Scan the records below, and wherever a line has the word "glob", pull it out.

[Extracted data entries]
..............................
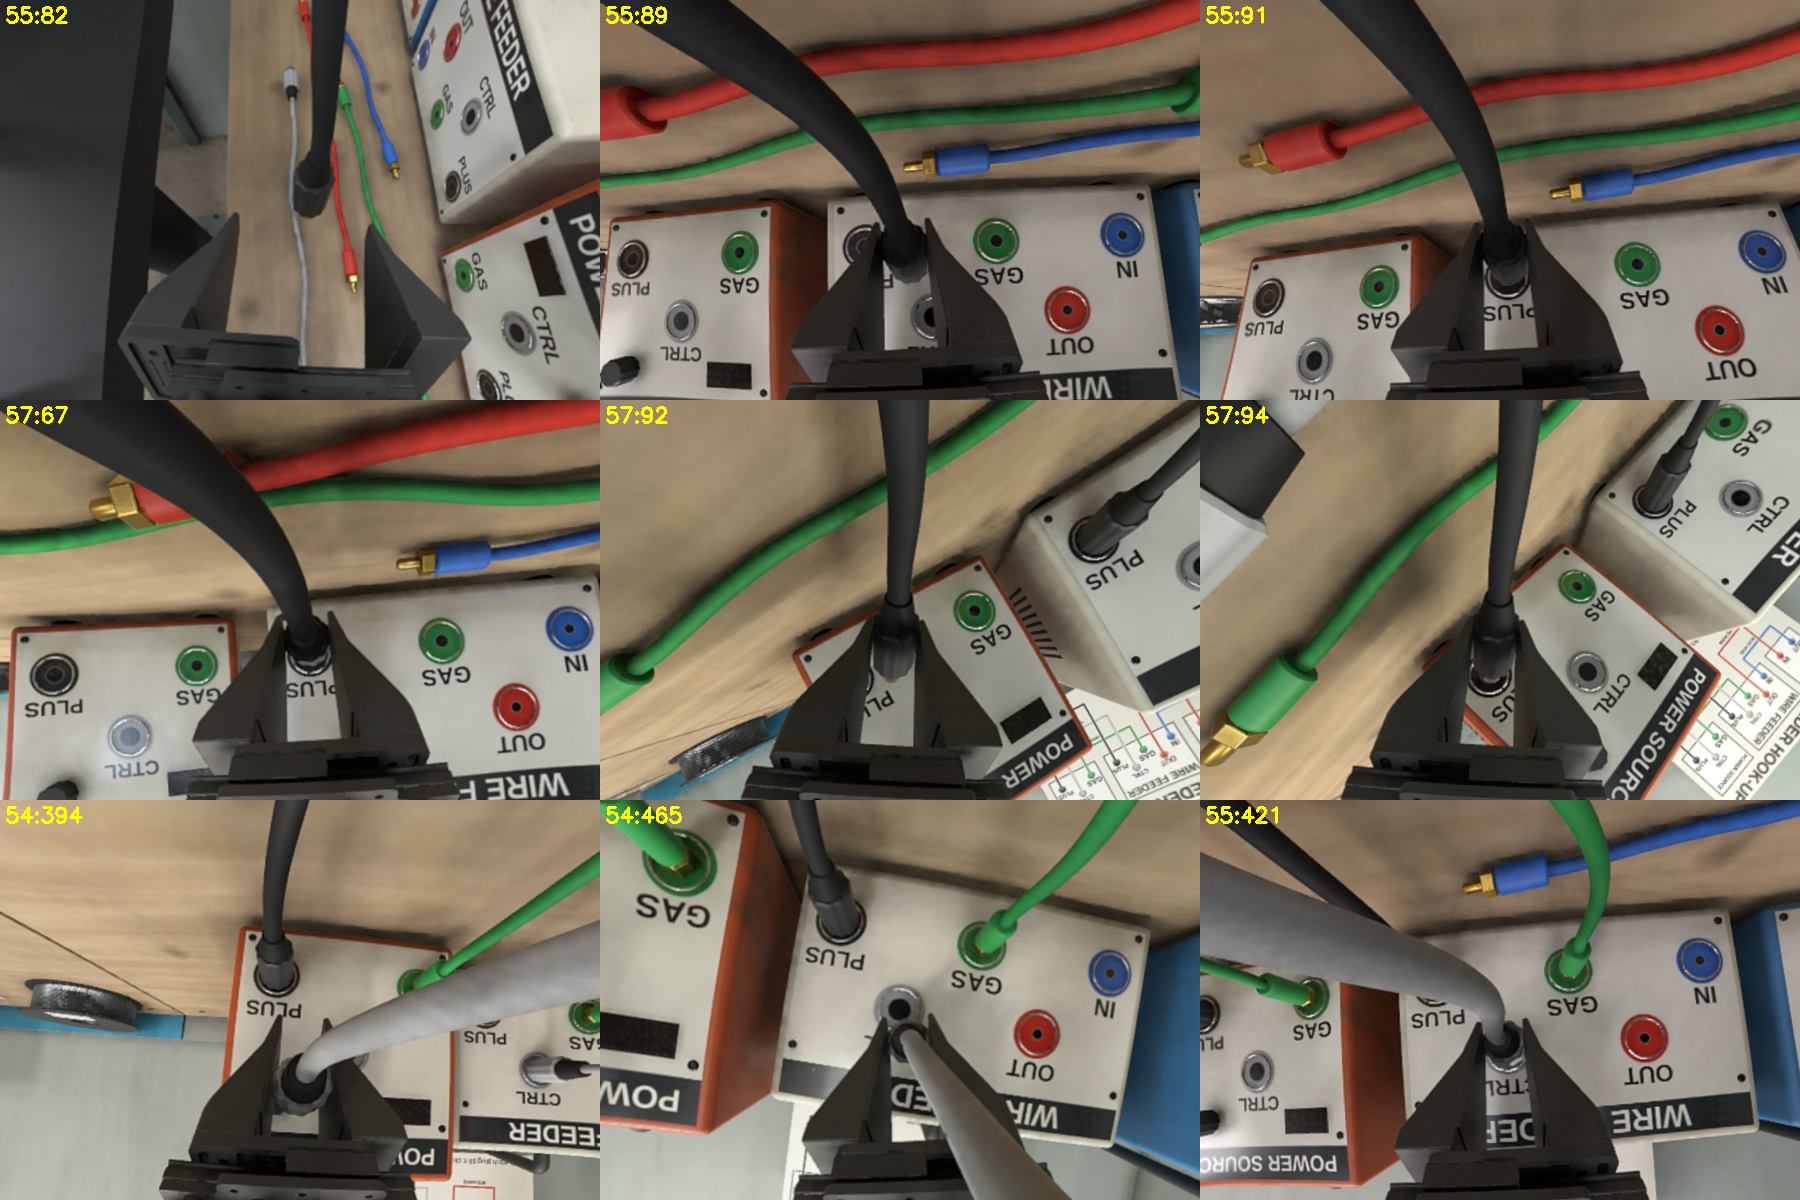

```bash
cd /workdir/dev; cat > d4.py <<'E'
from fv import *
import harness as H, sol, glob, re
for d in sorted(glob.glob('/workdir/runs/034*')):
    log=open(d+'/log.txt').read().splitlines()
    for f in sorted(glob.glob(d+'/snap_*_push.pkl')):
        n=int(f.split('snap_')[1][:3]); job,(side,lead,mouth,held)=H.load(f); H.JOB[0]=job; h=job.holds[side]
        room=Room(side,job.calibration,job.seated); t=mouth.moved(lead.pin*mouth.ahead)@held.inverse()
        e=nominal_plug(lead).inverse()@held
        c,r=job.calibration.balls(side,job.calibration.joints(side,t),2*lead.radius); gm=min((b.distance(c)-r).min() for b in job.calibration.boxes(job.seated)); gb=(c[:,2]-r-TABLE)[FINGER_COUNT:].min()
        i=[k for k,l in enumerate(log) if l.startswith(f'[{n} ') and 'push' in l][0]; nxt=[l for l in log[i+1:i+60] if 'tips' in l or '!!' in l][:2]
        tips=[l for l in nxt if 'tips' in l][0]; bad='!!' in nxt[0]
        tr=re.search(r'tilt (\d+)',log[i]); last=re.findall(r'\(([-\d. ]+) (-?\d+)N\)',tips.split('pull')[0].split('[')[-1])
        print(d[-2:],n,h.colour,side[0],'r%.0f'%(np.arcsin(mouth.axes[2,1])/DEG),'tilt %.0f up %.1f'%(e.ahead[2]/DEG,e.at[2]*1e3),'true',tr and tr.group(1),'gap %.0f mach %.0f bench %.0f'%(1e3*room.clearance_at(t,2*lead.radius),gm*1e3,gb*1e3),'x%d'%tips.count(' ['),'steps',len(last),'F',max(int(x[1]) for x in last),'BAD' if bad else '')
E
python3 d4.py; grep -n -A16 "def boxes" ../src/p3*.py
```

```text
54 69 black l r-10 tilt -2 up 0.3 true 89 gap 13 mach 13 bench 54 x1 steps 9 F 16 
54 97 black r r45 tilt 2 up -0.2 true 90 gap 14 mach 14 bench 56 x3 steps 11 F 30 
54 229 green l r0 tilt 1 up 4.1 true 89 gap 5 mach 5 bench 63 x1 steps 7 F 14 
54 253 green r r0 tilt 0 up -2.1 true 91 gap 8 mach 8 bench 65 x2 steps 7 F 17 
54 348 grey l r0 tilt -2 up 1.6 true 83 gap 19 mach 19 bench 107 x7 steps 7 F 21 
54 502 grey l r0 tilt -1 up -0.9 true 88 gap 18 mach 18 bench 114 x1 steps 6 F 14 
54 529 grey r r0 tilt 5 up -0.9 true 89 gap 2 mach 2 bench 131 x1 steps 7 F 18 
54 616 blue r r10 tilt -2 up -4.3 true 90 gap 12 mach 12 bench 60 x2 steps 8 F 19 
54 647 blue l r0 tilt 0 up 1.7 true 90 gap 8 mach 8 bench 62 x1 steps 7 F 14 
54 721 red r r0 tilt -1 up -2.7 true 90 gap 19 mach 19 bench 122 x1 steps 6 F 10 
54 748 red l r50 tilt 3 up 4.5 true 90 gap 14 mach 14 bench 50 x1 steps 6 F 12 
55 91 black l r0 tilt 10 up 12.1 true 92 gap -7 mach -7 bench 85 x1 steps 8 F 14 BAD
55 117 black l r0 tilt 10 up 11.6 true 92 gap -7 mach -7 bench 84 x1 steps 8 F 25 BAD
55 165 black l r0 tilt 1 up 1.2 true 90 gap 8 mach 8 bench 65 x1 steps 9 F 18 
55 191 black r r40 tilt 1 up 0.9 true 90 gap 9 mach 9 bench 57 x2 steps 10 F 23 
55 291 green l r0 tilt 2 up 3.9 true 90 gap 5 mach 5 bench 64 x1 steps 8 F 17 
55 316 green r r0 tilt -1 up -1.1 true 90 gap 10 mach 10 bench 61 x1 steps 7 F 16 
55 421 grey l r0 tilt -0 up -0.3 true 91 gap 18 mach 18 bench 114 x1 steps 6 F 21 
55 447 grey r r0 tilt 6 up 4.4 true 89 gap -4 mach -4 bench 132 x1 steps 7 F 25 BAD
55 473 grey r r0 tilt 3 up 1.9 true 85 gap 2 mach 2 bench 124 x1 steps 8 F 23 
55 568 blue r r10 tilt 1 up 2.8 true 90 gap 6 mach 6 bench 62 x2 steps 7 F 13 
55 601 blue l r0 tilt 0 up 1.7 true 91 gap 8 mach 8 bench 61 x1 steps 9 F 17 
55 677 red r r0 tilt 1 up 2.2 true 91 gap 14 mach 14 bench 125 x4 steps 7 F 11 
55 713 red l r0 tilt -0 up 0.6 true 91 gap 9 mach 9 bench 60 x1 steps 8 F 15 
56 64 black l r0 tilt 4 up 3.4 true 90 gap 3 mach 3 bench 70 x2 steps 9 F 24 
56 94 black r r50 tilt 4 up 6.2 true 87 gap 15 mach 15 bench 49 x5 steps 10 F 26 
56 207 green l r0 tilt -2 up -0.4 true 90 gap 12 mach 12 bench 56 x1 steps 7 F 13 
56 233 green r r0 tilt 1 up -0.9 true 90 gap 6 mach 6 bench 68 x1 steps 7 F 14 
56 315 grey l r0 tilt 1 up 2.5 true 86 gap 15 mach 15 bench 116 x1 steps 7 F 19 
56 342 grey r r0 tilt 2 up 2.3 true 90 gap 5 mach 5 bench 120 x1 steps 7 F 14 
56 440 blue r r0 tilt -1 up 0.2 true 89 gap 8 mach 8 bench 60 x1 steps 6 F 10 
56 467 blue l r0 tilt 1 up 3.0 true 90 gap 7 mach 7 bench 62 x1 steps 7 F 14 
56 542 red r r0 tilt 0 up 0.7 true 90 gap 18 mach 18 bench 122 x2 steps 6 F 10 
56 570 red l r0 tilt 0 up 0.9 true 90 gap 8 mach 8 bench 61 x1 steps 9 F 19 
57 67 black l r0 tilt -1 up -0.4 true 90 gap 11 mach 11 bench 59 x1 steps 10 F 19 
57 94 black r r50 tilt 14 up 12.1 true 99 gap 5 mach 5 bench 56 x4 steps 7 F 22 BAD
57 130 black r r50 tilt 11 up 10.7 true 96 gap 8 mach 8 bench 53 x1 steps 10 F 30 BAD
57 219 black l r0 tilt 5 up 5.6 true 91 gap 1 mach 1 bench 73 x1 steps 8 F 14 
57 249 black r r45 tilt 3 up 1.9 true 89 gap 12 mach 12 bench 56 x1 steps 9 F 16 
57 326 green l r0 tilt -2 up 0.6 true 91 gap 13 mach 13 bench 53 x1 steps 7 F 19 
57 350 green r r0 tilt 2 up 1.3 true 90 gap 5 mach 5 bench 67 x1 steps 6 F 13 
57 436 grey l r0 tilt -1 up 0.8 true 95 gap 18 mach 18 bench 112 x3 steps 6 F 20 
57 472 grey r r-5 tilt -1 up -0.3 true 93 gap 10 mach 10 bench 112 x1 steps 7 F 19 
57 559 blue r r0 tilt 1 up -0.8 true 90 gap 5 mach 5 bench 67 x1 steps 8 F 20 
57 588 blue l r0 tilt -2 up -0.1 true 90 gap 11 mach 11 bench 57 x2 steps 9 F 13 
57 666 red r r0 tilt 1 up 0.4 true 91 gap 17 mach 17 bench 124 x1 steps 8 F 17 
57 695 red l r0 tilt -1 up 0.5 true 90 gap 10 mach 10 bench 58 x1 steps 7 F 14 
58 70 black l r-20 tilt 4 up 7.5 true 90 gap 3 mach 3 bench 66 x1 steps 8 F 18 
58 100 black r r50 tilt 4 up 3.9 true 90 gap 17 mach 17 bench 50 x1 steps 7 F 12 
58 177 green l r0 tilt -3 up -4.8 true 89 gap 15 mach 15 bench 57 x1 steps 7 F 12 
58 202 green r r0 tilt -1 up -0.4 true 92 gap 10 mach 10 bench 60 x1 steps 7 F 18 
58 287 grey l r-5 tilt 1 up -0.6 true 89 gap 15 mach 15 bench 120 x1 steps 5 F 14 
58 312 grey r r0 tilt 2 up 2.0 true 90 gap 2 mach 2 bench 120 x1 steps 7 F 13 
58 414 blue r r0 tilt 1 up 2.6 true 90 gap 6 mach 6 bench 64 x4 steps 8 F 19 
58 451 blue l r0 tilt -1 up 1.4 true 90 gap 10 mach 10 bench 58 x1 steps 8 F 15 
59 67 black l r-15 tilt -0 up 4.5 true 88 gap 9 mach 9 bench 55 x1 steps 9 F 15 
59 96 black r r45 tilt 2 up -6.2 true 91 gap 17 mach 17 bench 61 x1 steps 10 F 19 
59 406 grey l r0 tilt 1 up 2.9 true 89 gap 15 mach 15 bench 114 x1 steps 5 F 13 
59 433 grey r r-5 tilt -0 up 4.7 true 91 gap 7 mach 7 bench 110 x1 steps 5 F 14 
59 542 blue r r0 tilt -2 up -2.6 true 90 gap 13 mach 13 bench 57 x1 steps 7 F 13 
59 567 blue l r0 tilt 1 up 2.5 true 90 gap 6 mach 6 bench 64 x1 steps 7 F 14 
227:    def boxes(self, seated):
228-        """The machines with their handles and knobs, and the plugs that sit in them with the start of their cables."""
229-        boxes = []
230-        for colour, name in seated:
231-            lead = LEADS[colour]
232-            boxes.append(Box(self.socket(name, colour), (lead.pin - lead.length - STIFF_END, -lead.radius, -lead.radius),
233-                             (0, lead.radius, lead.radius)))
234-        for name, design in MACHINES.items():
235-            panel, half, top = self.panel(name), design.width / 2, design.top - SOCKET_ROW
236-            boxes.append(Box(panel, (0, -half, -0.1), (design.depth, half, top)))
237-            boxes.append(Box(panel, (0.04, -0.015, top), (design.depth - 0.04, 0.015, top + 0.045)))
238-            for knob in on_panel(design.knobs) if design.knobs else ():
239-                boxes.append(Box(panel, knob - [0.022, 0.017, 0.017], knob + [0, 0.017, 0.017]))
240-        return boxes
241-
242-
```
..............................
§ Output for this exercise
import harness as H, sol, glob, re
for d in sorted(glob.glob('/workdir/runs/034*')):
    for f in sorted(glob.glob(d+'/snap_*_push.pkl')):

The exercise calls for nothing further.